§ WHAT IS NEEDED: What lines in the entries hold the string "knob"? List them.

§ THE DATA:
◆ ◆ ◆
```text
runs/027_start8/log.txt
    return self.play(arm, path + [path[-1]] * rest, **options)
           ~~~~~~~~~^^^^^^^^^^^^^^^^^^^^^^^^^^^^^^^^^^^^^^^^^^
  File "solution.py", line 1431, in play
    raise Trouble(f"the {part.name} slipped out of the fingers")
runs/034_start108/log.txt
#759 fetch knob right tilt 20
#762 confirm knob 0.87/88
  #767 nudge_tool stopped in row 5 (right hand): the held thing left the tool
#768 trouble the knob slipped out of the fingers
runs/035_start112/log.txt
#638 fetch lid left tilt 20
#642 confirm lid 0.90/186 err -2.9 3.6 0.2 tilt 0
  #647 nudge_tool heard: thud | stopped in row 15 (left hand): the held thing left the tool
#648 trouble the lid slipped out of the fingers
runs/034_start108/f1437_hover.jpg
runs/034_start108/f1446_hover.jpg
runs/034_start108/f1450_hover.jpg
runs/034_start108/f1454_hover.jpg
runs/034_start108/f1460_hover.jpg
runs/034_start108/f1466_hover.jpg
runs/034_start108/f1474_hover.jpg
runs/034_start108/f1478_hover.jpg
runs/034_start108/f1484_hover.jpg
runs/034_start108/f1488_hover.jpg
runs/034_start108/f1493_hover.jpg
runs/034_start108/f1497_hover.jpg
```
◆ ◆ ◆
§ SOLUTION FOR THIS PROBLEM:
#759 fetch knob right tilt 20
#762 confirm knob 0.87/88
#768 trouble the knob slipped out of the fingers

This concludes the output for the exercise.